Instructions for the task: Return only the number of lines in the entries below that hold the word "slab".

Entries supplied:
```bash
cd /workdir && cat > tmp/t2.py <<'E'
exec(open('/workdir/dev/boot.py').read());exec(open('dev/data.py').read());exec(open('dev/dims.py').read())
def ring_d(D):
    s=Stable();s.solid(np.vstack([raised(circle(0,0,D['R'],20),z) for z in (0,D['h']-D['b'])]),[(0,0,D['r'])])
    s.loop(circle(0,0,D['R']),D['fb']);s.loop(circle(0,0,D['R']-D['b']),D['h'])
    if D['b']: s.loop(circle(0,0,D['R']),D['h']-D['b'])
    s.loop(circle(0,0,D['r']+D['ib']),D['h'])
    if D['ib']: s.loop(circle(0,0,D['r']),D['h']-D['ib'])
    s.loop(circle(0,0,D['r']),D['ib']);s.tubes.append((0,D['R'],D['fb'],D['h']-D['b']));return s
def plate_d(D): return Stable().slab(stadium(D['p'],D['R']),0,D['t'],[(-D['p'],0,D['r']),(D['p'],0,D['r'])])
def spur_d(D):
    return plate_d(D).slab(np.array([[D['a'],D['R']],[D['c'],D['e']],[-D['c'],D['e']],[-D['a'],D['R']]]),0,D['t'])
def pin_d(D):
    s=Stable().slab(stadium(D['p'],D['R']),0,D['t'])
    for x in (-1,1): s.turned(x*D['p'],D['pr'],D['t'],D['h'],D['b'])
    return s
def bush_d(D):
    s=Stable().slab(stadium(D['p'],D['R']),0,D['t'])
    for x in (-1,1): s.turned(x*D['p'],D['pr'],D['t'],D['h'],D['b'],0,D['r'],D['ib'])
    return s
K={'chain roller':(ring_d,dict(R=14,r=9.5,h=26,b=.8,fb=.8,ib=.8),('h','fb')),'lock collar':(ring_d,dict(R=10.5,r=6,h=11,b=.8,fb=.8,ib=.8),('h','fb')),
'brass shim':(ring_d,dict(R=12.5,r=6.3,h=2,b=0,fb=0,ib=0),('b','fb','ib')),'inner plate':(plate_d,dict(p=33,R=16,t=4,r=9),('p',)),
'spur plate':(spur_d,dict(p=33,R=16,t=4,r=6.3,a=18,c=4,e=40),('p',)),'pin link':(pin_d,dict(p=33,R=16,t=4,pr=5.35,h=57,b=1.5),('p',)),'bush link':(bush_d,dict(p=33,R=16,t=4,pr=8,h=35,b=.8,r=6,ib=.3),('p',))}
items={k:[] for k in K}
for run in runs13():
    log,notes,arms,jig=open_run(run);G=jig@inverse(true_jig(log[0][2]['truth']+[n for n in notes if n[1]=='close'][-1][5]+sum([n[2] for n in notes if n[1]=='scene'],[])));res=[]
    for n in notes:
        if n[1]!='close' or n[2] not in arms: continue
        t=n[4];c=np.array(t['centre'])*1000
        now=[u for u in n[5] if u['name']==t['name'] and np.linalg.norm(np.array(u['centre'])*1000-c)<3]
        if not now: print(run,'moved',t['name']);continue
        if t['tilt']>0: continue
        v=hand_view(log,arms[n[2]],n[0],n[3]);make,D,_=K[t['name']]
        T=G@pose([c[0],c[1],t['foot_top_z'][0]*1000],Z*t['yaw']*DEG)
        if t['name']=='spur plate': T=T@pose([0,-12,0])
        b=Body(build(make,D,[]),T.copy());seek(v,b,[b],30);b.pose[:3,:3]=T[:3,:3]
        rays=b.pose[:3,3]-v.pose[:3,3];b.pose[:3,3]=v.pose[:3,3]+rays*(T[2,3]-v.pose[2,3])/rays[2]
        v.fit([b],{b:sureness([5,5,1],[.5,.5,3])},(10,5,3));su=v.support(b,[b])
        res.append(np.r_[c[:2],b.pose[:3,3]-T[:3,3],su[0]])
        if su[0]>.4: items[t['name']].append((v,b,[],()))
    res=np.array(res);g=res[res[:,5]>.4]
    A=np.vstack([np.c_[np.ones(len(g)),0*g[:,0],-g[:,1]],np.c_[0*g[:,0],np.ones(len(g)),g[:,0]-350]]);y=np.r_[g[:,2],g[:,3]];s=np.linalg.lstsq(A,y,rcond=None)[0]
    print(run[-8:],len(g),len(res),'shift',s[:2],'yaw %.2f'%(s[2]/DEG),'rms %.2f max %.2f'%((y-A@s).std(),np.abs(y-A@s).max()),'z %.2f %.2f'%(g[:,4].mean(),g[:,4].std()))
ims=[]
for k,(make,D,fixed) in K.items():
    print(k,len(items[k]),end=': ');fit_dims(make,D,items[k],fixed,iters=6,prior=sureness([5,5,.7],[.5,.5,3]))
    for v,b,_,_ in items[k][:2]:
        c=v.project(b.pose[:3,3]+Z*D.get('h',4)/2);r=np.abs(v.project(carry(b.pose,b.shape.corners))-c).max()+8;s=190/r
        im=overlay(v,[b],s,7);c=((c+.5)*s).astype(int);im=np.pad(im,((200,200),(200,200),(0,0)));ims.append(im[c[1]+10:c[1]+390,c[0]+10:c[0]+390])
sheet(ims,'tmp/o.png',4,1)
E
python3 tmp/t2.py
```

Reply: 4